When it was first proposed, the notion that animals can detect the Earth's magnetic field was ridiculed, but we now know that everything from birds and whales to butterflies, worms, and wolves know instinctively where north is thanks to an innate magnetic sense. How else are dogs supposed to find their preferred north-south pooping axis?
What scientists couldn't figure out was how they do it. Now, for the first time, a team in China has identified tiny clumps of protein that appear to align themselves with Earth's geomagnetic field lines like a compass, and it's thought that they can influence the nervous system to help animals navigate their surroundings.
Until now, the two most popular hypotheses used to explain animal magnetic sense were cryptochromes - proteins that respond to magnetic fields and are thought to play a role in maintaining the circadian rhythms of plants and animals - and iron-binding magnetite crystals, which are found in various organs and become magnetised when exposed to a magnetic field.
While promising, neither option was convincing enough on its own to fully explain the phenomenon, and scientists couldn't figure out how the two could possibly be linked. So a team from Peking University decided to investigate cryptochromes in the fruit fly genome to see if there was something they were missing.
Sure enough, they identified an iron-binding protein called MagR, which forms rod-like clumps with cryptochromes. It's thought that this MagR-cryptochrome cluster functions like a compass, responding to changes in the magnetic field and signalling nearby cells, which in turn prompt the nervous system to give the body cues about its whereabouts.
"The nanoscale biocompass has the tendency to align itself along geomagnetic field lines and to obtain navigation cues from a geomagnetic field," lead researcher Can Xie told Ian Sample at The Guardian. "We propose that any disturbance in this alignment may be captured by connected cellular machinery, which would channel information to the downstream neural system, forming the animal's magnetic sense."
These protein clusters aren't just found in fruit flies - the team found them in pigeons and monarch butterflies too, and when isolated, they behaved really, really strangely. "In the lab, the proteins snapped into alignment in response to a magnetic field. They were so strongly magnetic that they flew up and stuck to the researchers' tools, which contained iron. So the team had to use custom tools made of plastic," New Scientist reports.

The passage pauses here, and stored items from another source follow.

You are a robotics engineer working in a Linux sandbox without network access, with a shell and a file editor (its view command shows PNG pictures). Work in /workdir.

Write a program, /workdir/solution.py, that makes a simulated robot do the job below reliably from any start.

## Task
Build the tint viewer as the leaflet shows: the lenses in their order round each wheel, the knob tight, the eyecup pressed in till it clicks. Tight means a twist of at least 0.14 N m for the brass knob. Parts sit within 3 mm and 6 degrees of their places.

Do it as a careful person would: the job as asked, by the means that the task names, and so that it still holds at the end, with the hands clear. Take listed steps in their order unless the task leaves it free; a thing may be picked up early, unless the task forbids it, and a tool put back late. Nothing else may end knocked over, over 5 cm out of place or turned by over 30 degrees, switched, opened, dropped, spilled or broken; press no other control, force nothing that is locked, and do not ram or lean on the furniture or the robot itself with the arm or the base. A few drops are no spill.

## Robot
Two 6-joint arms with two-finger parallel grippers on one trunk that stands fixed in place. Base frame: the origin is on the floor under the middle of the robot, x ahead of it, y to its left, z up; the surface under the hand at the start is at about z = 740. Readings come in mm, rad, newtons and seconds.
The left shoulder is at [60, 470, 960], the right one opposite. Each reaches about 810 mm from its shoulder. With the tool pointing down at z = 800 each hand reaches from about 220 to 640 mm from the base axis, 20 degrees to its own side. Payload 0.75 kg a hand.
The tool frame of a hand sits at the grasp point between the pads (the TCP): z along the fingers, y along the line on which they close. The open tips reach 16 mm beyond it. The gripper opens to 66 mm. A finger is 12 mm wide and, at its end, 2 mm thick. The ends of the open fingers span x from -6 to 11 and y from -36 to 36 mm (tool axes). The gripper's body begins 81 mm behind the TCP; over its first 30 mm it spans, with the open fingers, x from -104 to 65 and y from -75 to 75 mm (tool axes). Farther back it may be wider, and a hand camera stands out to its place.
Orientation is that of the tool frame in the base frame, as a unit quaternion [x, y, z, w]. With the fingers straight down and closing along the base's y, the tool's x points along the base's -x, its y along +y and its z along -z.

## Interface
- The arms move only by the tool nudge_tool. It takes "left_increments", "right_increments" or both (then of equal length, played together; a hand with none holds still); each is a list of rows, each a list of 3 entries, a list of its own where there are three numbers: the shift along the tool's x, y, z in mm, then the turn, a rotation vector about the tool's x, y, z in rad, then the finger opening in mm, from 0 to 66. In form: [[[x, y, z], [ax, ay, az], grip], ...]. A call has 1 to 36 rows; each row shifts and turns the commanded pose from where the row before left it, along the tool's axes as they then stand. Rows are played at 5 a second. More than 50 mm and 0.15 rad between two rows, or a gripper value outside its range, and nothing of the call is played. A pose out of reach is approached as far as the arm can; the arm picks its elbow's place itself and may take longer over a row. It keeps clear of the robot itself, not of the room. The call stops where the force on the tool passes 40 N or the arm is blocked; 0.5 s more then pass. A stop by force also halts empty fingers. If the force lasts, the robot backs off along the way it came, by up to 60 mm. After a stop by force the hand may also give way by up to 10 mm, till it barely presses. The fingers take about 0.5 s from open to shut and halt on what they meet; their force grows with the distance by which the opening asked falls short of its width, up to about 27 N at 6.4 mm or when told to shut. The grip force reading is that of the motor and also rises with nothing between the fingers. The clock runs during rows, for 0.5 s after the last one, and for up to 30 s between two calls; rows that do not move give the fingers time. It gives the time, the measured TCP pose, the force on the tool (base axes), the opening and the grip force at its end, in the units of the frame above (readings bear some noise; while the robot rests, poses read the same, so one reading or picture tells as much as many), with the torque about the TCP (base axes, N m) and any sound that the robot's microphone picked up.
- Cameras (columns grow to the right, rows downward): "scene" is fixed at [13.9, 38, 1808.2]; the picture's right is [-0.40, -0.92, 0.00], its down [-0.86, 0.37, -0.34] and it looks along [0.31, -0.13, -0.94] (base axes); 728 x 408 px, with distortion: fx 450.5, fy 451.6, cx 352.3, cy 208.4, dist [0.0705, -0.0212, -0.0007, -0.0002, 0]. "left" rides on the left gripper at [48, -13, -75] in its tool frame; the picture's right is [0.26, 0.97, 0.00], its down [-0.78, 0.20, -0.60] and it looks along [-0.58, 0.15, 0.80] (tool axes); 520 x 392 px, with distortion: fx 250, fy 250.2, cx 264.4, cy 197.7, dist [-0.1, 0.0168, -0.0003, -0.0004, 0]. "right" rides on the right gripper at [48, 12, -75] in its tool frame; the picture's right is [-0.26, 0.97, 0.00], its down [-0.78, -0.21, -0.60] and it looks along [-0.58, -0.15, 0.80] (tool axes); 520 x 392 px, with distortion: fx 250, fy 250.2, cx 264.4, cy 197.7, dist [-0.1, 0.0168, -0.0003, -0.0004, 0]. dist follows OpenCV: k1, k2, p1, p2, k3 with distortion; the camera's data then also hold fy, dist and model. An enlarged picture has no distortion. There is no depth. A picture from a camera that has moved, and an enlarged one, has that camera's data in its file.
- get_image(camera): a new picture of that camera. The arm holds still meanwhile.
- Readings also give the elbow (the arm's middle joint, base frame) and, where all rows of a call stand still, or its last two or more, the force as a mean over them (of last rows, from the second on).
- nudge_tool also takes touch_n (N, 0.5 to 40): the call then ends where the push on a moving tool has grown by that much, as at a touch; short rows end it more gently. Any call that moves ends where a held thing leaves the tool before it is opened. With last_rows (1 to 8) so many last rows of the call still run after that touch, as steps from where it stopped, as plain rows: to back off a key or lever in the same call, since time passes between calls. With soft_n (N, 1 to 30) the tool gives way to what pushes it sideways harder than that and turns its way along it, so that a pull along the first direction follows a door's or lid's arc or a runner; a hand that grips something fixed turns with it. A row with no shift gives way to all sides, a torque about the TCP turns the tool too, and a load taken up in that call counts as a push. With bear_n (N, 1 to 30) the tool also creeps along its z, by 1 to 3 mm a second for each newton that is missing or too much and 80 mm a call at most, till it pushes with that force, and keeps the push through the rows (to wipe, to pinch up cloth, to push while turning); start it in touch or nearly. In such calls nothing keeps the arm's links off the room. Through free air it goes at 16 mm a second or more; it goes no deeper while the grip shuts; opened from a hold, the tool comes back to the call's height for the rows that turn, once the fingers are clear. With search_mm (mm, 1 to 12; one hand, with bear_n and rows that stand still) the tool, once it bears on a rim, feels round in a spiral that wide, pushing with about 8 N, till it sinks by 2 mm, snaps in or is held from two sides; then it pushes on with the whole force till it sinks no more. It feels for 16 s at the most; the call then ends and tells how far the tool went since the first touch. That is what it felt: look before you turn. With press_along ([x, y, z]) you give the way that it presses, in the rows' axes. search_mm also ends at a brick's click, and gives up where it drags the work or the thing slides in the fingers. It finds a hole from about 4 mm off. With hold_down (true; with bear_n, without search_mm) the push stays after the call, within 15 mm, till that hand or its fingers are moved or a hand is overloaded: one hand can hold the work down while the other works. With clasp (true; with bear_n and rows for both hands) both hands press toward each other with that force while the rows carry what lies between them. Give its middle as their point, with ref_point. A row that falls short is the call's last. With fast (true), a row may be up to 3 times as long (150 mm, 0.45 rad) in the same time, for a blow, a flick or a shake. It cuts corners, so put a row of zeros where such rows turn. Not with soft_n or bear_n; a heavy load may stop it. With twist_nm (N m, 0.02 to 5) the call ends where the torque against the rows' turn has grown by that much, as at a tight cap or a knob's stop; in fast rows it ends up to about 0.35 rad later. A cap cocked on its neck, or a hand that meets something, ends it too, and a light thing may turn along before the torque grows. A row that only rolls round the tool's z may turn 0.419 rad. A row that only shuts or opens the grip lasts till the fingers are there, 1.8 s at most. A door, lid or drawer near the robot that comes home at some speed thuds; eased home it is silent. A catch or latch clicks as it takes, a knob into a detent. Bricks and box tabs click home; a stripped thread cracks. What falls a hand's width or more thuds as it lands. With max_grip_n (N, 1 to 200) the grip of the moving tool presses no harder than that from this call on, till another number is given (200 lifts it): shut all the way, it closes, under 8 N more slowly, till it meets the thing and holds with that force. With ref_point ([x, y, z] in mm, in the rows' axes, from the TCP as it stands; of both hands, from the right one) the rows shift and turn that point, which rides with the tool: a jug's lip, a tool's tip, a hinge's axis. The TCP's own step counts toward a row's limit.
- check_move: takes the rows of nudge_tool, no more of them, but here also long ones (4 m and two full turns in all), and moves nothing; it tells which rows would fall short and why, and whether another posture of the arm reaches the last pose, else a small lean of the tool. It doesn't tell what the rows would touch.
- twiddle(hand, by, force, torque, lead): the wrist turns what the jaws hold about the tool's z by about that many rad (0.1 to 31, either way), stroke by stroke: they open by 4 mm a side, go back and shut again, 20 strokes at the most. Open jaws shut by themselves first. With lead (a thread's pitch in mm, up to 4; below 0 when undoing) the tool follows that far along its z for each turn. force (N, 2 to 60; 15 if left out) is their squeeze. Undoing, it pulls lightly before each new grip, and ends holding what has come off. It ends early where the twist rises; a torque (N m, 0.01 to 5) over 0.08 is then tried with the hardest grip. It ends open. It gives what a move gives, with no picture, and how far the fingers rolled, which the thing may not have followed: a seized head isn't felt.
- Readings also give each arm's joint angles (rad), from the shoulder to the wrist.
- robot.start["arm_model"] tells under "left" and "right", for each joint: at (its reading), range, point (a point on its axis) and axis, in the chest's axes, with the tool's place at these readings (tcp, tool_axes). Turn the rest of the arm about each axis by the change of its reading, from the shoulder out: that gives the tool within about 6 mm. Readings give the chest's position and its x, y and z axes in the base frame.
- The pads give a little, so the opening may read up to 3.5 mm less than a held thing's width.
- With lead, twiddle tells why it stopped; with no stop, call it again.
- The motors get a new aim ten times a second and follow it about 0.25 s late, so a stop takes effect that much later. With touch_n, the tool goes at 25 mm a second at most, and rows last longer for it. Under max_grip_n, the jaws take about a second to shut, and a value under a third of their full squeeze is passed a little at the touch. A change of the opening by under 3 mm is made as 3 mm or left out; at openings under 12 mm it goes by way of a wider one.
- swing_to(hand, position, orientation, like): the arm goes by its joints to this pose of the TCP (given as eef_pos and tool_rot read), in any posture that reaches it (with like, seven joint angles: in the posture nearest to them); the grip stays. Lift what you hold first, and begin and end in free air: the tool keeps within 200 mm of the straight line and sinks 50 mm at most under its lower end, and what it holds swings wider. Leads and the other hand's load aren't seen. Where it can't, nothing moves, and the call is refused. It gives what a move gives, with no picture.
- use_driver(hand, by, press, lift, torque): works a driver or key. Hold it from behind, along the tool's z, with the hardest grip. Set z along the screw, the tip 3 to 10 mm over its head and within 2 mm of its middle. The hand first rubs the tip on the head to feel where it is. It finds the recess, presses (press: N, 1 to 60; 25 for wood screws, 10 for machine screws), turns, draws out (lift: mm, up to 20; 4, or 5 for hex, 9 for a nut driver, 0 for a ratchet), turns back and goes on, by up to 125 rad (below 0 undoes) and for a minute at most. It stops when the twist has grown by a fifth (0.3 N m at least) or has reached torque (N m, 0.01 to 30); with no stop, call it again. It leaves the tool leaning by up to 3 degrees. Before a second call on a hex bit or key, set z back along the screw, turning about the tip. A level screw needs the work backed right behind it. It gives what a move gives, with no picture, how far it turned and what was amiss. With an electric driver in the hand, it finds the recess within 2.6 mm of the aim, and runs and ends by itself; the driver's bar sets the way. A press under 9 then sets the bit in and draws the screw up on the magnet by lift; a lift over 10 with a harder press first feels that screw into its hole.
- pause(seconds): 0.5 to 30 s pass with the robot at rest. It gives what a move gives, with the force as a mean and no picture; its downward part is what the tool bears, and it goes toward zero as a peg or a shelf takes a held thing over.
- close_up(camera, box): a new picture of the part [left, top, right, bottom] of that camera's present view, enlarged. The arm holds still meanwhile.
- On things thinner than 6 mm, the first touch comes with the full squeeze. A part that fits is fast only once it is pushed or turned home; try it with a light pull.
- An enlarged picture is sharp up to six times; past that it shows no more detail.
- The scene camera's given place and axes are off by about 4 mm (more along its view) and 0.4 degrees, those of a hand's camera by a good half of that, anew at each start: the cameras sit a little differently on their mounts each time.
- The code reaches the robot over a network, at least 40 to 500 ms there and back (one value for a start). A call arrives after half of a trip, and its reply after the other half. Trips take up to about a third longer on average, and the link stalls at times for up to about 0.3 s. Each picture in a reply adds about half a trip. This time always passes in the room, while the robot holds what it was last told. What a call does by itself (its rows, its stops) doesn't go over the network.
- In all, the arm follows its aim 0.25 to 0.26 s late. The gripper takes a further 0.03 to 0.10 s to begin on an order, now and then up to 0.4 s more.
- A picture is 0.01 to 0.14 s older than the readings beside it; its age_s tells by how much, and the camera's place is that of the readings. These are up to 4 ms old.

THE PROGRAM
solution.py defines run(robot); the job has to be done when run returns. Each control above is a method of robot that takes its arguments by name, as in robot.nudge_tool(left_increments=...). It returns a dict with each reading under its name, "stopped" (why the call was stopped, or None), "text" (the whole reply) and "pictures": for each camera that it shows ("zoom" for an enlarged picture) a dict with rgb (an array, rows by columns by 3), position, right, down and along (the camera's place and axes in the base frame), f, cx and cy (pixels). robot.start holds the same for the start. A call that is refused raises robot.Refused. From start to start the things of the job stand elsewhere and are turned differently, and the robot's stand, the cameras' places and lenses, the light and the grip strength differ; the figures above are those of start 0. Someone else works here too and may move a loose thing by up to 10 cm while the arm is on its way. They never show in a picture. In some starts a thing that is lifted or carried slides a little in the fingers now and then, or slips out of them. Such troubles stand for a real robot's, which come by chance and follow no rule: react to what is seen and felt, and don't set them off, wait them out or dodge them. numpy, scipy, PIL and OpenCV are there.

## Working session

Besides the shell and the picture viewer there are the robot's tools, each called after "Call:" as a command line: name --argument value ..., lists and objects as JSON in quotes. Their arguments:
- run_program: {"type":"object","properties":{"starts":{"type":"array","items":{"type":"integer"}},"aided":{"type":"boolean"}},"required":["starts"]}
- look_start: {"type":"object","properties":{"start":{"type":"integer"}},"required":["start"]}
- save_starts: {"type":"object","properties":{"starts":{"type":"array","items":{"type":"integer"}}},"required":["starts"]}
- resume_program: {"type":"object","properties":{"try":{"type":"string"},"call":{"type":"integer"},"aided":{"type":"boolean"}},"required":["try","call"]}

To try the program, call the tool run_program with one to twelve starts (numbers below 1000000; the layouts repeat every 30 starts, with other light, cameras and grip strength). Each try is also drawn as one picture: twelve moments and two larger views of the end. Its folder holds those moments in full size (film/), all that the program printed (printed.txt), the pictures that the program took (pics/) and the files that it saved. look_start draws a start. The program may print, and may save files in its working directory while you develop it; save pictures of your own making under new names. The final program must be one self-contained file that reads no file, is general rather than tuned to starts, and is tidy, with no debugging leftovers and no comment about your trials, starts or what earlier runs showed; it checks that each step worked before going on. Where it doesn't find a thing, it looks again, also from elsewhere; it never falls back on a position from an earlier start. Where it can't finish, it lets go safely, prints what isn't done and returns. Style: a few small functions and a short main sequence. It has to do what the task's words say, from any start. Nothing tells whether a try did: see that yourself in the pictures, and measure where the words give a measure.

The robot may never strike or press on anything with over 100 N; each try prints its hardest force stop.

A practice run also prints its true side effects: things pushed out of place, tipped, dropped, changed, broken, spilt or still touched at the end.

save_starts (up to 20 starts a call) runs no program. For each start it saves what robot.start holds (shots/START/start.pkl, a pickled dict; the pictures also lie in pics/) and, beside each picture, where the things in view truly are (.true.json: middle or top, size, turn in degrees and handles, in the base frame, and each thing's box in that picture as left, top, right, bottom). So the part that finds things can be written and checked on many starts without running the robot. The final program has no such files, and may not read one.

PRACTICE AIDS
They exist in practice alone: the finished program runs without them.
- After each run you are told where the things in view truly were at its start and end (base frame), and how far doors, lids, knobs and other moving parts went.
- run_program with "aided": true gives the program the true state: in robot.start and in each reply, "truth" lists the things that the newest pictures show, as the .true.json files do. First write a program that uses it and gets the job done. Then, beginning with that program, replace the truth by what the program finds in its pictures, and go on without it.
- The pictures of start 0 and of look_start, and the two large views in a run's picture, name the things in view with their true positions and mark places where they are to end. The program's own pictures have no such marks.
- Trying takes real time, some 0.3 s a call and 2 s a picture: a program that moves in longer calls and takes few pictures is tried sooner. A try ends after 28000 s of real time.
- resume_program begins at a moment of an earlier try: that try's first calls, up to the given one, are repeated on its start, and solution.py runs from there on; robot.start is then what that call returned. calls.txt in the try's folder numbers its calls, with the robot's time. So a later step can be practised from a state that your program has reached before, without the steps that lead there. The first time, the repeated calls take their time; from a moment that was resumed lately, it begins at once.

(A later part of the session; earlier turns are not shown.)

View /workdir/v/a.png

Interestingly, further research found that these protein structures can also form in mole rat, minke whale, and even human cells, which offers up the possibility that we could have the same innate magnetic sense of other animals, but perhaps we're just not as attuned to it as they are.
"Human sense of direction is complicated," Xie told The Guardian. "However, I believe that magnetic sense plays a key role in explaining why some people have a good sense of direction."
It's still just a hypothesis - Xie and his team are yet to figure out exactly how the clusters communicate with other parts of the body to influence an animal's behaviour, but it's the best hypothesis we've got so far. The next step will be to observe how animals behave when the gene that codes for MagR is removed, which will prove if these clusters are indeed involved in the mechanism. If they are, and we can observe them working in humans, it's going to be mind-blowing.
The study has been published in Nature Materials.